Per il vicepresidente Piccola Industria Assolombarda Mattia Macellari «anche le Pmi sono consapevoli che devono innovare, perché non si può fare altrimenti; non sanno, però, come farlo. Chiedono competenze e supporto ai bandi. In particolare, non sanno come patrimonializzare i dati, che rischiano di rimanere improduttivi, senza valore. Occorre loro una guida, e il trasferimento tecnologico». Sotto questo profilo, però, non si parte da zero. Almeno secondo Stefano Cattorini, direttore generale di Bi-Rex, il competence center bolognese per l’Industria 4.0: «In questi anni è stata costituita una rete per il trasferimento tecnologico che prima non c’era». In effetti, ci sono i distretti tecnologici, gli incubatori e gli uffici per il TT, nonché i competence center, poli di innovazione costituiti secondo un modello di partenariato pubblico privato, aggregando organismi di ricerca e una o più imprese: il loro obiettivo è realizzare il trasferimento di competenze in chiave 4.0. «Potrebbero funzionare meglio? – continua Cattorini – sì, ma ad esempio tutti e otto i competence center (Cim 4.0, Made, Bi-Rex, Artes 4.0, Smact, MedTech, Start 4.0, Cyber 4.0) hanno fatto i bandi per le imprese, nessuno escluso.
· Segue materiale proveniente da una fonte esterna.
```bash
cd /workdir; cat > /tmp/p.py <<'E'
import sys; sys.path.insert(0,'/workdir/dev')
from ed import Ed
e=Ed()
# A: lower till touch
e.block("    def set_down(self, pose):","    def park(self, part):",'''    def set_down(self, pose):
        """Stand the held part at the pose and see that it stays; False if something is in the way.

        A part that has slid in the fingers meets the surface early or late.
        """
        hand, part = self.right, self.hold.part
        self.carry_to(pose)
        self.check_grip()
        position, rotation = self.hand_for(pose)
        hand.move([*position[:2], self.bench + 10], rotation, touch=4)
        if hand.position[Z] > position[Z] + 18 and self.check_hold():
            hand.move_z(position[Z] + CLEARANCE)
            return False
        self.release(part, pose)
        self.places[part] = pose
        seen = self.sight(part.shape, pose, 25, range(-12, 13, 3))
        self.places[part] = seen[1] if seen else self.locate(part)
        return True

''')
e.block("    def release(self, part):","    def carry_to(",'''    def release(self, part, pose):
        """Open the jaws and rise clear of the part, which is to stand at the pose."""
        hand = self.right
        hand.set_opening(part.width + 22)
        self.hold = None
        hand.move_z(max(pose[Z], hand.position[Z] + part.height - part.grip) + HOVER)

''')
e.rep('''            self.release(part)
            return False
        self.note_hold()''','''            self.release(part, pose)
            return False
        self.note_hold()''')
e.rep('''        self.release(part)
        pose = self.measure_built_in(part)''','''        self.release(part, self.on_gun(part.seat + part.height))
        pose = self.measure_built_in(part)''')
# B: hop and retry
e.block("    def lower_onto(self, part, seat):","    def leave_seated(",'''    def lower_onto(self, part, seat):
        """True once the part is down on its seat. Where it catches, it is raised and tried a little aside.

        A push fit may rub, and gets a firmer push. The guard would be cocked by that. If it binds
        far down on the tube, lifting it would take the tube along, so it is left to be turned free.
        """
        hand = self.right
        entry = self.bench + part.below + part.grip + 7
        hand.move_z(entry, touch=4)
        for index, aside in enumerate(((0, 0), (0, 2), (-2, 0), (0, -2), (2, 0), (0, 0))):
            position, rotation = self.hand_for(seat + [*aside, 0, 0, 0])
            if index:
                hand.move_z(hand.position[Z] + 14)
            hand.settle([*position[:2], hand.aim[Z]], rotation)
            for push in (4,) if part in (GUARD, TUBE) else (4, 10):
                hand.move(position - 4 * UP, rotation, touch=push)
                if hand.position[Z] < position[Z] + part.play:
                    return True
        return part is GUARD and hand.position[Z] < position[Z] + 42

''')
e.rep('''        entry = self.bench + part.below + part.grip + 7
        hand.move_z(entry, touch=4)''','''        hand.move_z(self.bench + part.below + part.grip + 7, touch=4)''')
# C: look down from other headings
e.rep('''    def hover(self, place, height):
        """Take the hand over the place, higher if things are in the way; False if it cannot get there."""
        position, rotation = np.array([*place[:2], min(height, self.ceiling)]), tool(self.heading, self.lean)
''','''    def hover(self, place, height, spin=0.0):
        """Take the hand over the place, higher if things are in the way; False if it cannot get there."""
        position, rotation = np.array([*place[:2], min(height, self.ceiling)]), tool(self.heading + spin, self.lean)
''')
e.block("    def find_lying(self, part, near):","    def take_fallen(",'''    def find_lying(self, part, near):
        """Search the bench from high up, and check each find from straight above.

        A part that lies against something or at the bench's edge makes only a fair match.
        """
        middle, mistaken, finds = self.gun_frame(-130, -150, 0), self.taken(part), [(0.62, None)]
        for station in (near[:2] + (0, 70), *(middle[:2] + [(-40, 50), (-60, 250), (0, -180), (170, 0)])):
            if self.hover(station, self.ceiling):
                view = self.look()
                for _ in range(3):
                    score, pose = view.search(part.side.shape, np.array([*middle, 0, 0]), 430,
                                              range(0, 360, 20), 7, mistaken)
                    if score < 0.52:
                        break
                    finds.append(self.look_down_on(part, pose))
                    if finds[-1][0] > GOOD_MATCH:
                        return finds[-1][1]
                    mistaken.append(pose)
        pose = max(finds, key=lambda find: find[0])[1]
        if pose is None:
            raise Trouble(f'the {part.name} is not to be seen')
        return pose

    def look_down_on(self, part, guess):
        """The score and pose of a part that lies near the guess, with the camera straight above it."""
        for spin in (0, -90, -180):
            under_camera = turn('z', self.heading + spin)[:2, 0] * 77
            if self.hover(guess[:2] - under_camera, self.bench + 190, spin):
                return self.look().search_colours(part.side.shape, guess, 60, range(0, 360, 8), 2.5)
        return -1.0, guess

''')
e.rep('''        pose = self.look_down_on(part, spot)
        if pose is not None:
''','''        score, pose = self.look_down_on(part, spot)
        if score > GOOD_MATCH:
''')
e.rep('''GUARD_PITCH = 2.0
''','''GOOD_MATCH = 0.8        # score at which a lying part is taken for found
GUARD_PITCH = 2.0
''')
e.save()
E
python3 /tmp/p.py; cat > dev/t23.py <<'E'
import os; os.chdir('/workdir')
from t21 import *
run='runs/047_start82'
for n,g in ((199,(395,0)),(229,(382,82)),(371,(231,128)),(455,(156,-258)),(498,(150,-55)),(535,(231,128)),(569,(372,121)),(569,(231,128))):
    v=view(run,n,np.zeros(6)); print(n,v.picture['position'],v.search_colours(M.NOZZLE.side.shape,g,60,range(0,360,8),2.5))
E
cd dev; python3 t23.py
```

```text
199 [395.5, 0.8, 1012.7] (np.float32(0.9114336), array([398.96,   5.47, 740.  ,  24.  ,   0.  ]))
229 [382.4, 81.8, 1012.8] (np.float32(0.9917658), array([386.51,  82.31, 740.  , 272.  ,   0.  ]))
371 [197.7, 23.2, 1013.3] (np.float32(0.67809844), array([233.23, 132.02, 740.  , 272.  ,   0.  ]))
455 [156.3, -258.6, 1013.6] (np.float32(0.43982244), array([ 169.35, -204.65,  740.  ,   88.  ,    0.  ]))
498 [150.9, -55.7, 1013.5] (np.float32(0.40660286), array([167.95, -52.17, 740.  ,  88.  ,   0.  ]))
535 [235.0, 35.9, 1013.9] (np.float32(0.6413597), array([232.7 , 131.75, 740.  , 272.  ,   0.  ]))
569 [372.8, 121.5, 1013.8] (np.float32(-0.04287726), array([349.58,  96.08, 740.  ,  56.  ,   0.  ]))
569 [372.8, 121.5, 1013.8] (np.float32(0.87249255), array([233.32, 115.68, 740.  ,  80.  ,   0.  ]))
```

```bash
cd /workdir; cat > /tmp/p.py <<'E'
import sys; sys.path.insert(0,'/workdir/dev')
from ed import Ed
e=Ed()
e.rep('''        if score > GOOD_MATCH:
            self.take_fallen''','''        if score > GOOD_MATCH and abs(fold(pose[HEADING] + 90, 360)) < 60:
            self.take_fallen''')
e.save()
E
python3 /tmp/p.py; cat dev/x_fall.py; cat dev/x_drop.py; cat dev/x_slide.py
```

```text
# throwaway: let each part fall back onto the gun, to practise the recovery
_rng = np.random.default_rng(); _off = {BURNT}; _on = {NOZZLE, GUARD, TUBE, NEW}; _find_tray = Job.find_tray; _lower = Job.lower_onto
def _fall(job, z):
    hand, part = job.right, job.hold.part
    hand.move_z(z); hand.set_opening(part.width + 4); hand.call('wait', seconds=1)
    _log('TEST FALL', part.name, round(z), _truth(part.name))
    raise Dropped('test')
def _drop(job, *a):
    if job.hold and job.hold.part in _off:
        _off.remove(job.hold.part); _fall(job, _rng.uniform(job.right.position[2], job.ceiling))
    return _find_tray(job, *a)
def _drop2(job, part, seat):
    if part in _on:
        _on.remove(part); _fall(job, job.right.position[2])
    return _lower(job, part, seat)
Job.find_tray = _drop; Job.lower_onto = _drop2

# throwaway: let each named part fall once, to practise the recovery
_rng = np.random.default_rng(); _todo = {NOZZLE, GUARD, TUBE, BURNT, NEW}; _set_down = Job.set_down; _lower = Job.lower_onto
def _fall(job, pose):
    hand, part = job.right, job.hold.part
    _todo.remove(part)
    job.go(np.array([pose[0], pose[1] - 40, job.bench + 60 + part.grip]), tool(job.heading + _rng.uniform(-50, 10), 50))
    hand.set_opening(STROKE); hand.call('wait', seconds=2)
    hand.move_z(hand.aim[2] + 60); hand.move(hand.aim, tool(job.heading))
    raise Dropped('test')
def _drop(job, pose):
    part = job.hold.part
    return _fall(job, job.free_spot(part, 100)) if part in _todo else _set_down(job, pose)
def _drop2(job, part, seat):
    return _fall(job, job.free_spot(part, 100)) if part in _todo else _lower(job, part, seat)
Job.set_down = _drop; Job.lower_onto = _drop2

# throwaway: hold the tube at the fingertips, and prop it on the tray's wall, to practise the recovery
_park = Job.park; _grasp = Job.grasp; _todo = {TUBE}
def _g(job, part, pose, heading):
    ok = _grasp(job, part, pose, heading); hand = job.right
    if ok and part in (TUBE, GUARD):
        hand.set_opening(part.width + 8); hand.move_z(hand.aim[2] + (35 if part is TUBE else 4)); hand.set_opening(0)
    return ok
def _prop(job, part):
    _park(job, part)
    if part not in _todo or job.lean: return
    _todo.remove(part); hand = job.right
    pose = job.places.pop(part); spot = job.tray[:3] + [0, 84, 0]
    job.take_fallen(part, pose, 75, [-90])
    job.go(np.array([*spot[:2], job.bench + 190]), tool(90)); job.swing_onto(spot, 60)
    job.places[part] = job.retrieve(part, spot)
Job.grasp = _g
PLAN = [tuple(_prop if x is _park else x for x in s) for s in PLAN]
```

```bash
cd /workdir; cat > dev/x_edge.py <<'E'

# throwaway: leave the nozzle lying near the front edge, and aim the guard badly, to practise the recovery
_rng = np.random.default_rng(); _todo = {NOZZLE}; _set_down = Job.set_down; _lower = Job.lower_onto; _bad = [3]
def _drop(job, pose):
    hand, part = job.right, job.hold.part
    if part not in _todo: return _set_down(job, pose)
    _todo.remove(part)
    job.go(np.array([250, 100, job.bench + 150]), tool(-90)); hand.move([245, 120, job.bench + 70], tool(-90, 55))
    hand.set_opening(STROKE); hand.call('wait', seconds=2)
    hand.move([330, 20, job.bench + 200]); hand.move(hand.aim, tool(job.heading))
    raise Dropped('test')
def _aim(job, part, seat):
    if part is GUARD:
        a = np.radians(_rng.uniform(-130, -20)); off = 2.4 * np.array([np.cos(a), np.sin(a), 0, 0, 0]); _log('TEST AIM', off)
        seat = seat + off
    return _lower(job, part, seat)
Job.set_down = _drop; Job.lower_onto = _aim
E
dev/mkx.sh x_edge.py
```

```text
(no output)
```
Quindi il meccanismo è in moto». Inoltre, «nel contesto della Missione 4, il Mise disporrà di 350 milioni per il trasferimento tecnologico. Ancora una volta, tutti i competence center hanno incontrato il ministero e riceveranno il rifinanziamento della linea B, che riguarda le risorse destinate alle imprese per realizzare i progetti di innovazione, di ricerca industriale e sviluppo sperimentale».

 

Le risorse vanno utilizzate in ottica di filiera

Flavio Tonelli, Università di Genova/CFI

«Il Pnrr era necessario, perché occorreva una massa critica di risorse per rimettere in moto le cose dopo la pausa del Covid; tuttavia, bisognerebbe approfittare le circostanze per mettere a terra l’ambizione di costruire filiere indipendenti a livello nazionale. Attualmente le filiere scricchiolano: sono fragili. Si è pensato troppo al libero mercato e poco alla resilienza di sistema. Occorre un’azione sinergica per colmare il gap e sopravvivere nei prossimi 20 anni in quanto industria» – afferma Flavio Tonelli, docente di ingegneria meccanica dell’università di Genova ora membro dell’Ocg e del comitato tecnico scientifico (Cts) del Cluster Fabbrica Intelligente. Inoltre, sotto la spinta delle grandi sfide che si stagliano sull’orizzonte del manufacturing, la filiera va ristrutturata, se non ripensata.  Si pensi, ad esempio, all’economia circolare. Si tratta di realizzare forme di co-design sia del prodotto che del processo; occorre una diversa integrazione della catena di fornitura, un modello diverso di scambio e fruizione delle informazioni, un’analisi e un monitoraggio esteso alla supply chain sul ciclo di vita del prodotto e tanto altro. Taisch la vede così: «Stiamo vivendo un grosso problema di logistica, non di domanda, e la globalizzazione è finita: il ridisegno della supply chain non solo è necessario per superare gli ostacoli contingenti, ma è anche una grande opportunità per creare in Europa posti di lavoro. È bene non sottovalutare questo aspetto».